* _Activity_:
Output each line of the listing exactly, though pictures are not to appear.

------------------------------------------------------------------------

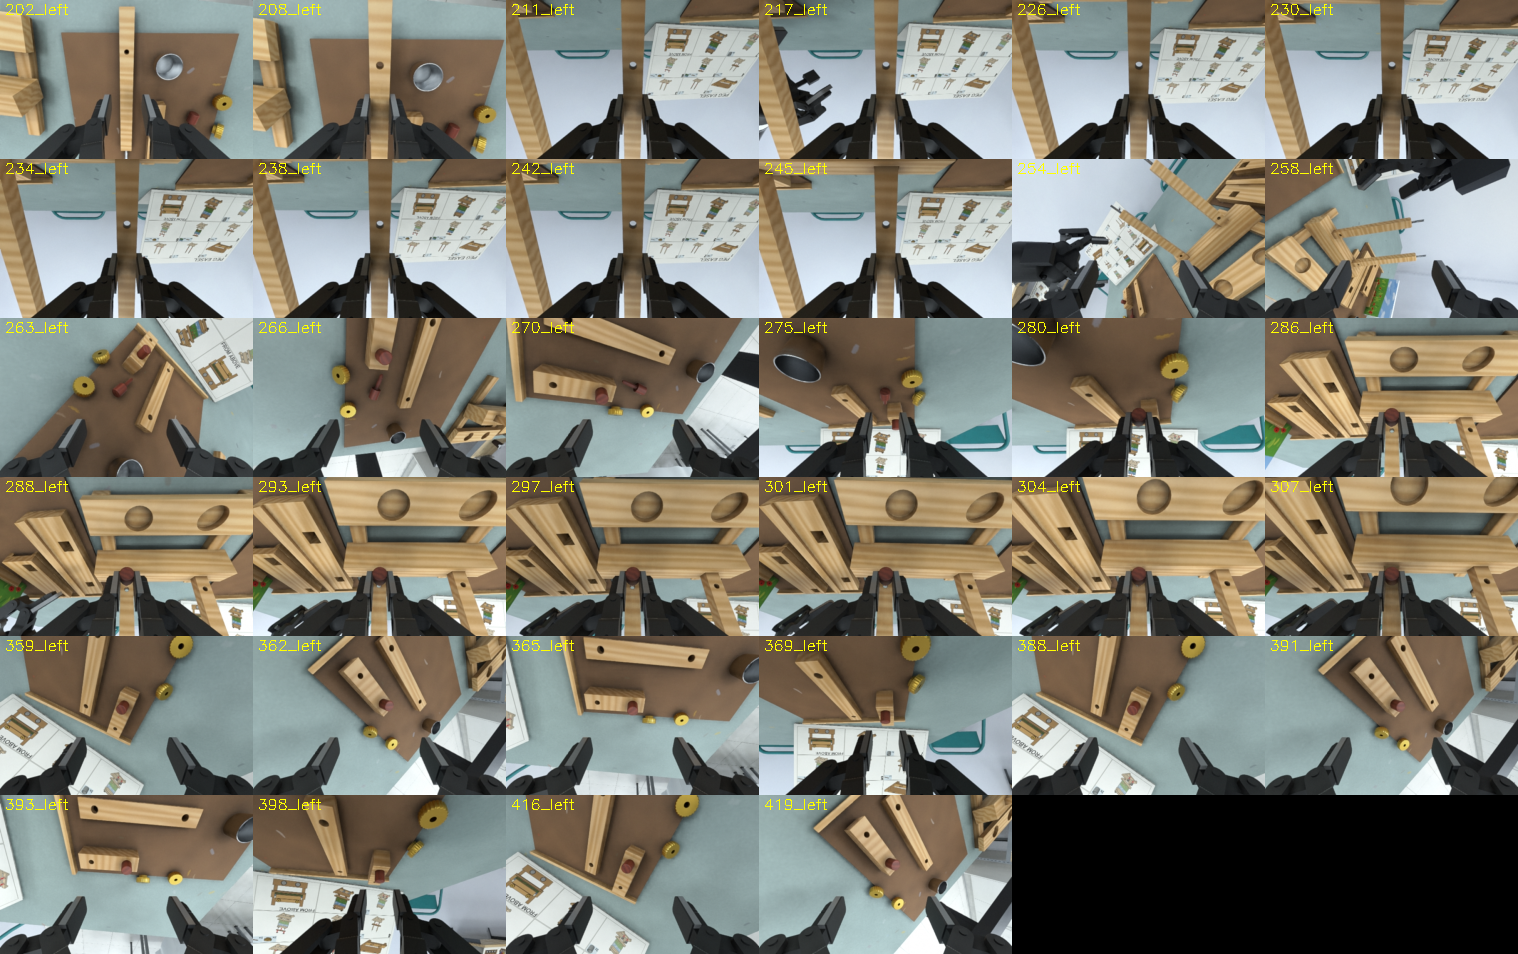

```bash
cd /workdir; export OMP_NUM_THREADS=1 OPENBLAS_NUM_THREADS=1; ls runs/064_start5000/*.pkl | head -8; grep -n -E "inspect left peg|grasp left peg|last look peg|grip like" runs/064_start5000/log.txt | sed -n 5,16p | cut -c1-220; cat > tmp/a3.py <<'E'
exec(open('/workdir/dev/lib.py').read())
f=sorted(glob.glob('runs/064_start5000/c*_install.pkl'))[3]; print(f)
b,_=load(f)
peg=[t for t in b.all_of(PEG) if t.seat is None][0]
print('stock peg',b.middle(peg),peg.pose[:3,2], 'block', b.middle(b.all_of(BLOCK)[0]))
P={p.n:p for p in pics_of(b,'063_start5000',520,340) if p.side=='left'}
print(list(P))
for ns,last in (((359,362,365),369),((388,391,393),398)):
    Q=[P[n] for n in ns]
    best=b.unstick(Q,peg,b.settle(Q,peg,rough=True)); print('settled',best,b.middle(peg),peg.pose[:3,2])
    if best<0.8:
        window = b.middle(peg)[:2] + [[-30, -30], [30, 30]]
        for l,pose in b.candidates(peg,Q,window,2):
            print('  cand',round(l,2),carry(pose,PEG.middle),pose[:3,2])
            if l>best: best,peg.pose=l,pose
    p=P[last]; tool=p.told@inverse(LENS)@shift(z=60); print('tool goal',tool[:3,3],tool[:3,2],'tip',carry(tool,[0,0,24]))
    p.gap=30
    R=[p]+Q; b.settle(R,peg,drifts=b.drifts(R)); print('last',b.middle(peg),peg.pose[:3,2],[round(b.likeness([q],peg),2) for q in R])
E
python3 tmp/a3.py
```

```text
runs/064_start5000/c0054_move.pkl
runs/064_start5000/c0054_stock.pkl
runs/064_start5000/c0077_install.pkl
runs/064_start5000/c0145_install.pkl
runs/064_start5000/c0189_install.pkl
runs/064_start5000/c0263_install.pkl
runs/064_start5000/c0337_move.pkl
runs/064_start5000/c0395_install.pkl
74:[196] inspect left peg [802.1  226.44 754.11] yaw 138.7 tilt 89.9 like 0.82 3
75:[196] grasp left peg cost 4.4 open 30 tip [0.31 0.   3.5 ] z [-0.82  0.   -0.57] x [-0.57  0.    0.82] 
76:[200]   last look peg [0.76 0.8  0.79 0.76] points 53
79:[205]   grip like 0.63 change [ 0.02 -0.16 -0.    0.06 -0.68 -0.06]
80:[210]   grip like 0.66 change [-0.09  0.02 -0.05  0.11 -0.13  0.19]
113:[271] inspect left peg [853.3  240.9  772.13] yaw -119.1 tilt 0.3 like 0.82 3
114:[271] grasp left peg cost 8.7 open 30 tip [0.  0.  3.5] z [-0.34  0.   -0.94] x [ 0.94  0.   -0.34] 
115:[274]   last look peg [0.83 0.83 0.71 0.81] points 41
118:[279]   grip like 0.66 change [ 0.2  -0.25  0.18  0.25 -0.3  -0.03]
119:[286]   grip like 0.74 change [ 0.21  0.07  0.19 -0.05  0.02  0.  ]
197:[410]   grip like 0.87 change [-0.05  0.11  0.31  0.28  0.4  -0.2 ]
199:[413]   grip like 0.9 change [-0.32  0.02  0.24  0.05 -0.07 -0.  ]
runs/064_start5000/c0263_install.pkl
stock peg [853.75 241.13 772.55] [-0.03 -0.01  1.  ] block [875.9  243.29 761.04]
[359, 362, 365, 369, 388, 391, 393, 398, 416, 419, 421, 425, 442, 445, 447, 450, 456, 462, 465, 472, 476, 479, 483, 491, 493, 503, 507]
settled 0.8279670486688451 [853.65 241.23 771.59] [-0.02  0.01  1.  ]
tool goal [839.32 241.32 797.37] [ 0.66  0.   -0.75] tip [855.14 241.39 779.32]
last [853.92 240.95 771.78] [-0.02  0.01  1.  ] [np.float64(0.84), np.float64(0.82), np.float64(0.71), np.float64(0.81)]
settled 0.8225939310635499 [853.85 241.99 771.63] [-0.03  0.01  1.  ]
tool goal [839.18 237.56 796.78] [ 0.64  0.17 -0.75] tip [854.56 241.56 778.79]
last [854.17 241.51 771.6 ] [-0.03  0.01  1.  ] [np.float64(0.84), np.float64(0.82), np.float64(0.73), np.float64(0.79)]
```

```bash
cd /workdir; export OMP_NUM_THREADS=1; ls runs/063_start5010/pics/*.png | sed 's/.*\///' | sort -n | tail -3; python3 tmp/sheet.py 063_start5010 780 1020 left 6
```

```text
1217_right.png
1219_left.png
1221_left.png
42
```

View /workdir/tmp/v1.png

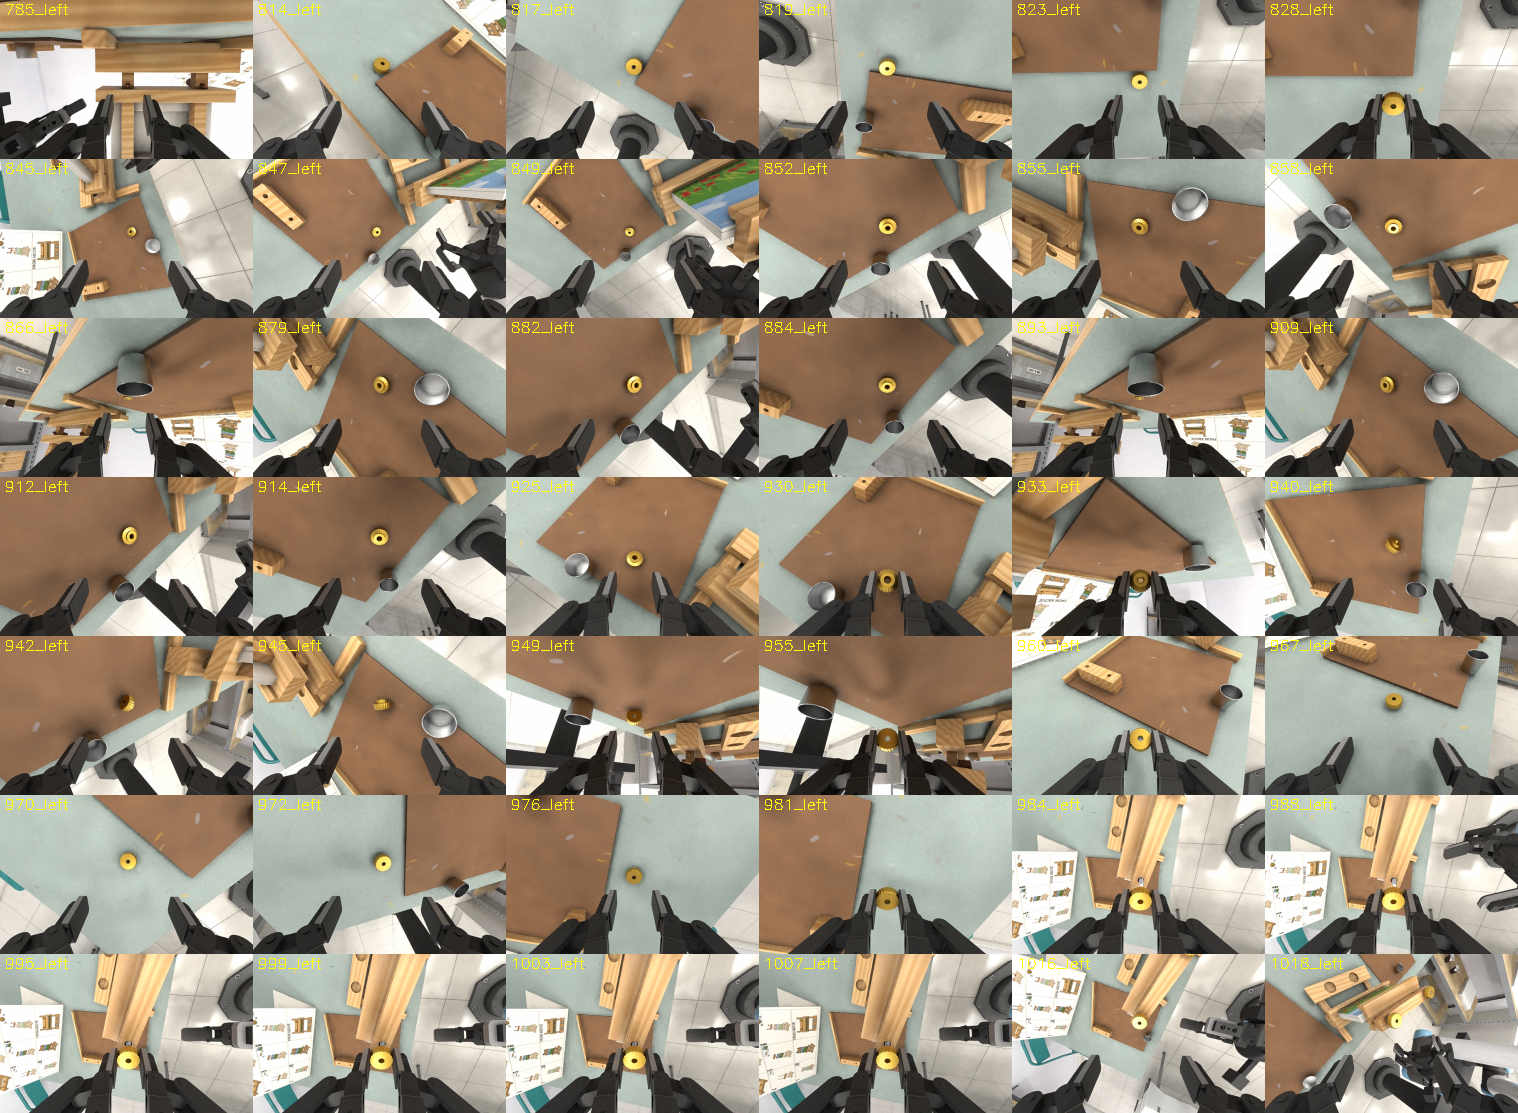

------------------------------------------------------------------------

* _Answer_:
```bash
cd /workdir; export OMP_NUM_THREADS=1 OPENBLAS_NUM_THREADS=1; ls runs/064_start5000/*.pkl | head -8; grep -n -E "inspect left peg|grasp left peg|last look peg|grip like" runs/064_start5000/log.txt | sed -n 5,16p | cut -c1-220; cat > tmp/a3.py <<'E'
exec(open('/workdir/dev/lib.py').read())
f=sorted(glob.glob('runs/064_start5000/c*_install.pkl'))[3]; print(f)
b,_=load(f)
peg=[t for t in b.all_of(PEG) if t.seat is None][0]
print('stock peg',b.middle(peg),peg.pose[:3,2], 'block', b.middle(b.all_of(BLOCK)[0]))
P={p.n:p for p in pics_of(b,'063_start5000',520,340) if p.side=='left'}
print(list(P))
for ns,last in (((359,362,365),369),((388,391,393),398)):
    Q=[P[n] for n in ns]
    best=b.unstick(Q,peg,b.settle(Q,peg,rough=True)); print('settled',best,b.middle(peg),peg.pose[:3,2])
    if best<0.8:
        window = b.middle(peg)[:2] + [[-30, -30], [30, 30]]
        for l,pose in b.candidates(peg,Q,window,2):
            print('  cand',round(l,2),carry(pose,PEG.middle),pose[:3,2])
            if l>best: best,peg.pose=l,pose
    p=P[last]; tool=p.told@inverse(LENS)@shift(z=60); print('tool goal',tool[:3,3],tool[:3,2],'tip',carry(tool,[0,0,24]))
    p.gap=30
    R=[p]+Q; b.settle(R,peg,drifts=b.drifts(R)); print('last',b.middle(peg),peg.pose[:3,2],[round(b.likeness([q],peg),2) for q in R])
E
python3 tmp/a3.py
```

```text
runs/064_start5000/c0054_move.pkl
runs/064_start5000/c0054_stock.pkl
runs/064_start5000/c0077_install.pkl
runs/064_start5000/c0145_install.pkl
runs/064_start5000/c0189_install.pkl
runs/064_start5000/c0263_install.pkl
runs/064_start5000/c0337_move.pkl
runs/064_start5000/c0395_install.pkl
74:[196] inspect left peg [802.1  226.44 754.11] yaw 138.7 tilt 89.9 like 0.82 3
75:[196] grasp left peg cost 4.4 open 30 tip [0.31 0.   3.5 ] z [-0.82  0.   -0.57] x [-0.57  0.    0.82] 
76:[200]   last look peg [0.76 0.8  0.79 0.76] points 53
79:[205]   grip like 0.63 change [ 0.02 -0.16 -0.    0.06 -0.68 -0.06]
80:[210]   grip like 0.66 change [-0.09  0.02 -0.05  0.11 -0.13  0.19]
113:[271] inspect left peg [853.3  240.9  772.13] yaw -119.1 tilt 0.3 like 0.82 3
114:[271] grasp left peg cost 8.7 open 30 tip [0.  0.  3.5] z [-0.34  0.   -0.94] x [ 0.94  0.   -0.34] 
115:[274]   last look peg [0.83 0.83 0.71 0.81] points 41
118:[279]   grip like 0.66 change [ 0.2  -0.25  0.18  0.25 -0.3  -0.03]
119:[286]   grip like 0.74 change [ 0.21  0.07  0.19 -0.05  0.02  0.  ]
197:[410]   grip like 0.87 change [-0.05  0.11  0.31  0.28  0.4  -0.2 ]
199:[413]   grip like 0.9 change [-0.32  0.02  0.24  0.05 -0.07 -0.  ]
runs/064_start5000/c0263_install.pkl
stock peg [853.75 241.13 772.55] [-0.03 -0.01  1.  ] block [875.9  243.29 761.04]
[359, 362, 365, 369, 388, 391, 393, 398, 416, 419, 421, 425, 442, 445, 447, 450, 456, 462, 465, 472, 476, 479, 483, 491, 493, 503, 507]
settled 0.8279670486688451 [853.65 241.23 771.59] [-0.02  0.01  1.  ]
tool goal [839.32 241.32 797.37] [ 0.66  0.   -0.75] tip [855.14 241.39 779.32]
last [853.92 240.95 771.78] [-0.02  0.01  1.  ] [np.float64(0.84), np.float64(0.82), np.float64(0.71), np.float64(0.81)]
settled 0.8225939310635499 [853.85 241.99 771.63] [-0.03  0.01  1.  ]
tool goal [839.18 237.56 796.78] [ 0.64  0.17 -0.75] tip [854.56 241.56 778.79]
last [854.17 241.51 771.6 ] [-0.03  0.01  1.  ] [np.float64(0.84), np.float64(0.82), np.float64(0.73), np.float64(0.79)]
```

```bash
cd /workdir; export OMP_NUM_THREADS=1; ls runs/063_start5010/pics/*.png | sed 's/.*\///' | sort -n | tail -3; python3 tmp/sheet.py 063_start5010 780 1020 left 6
```

```text
1217_right.png
1219_left.png
1221_left.png
42
```

View /workdir/tmp/v1.png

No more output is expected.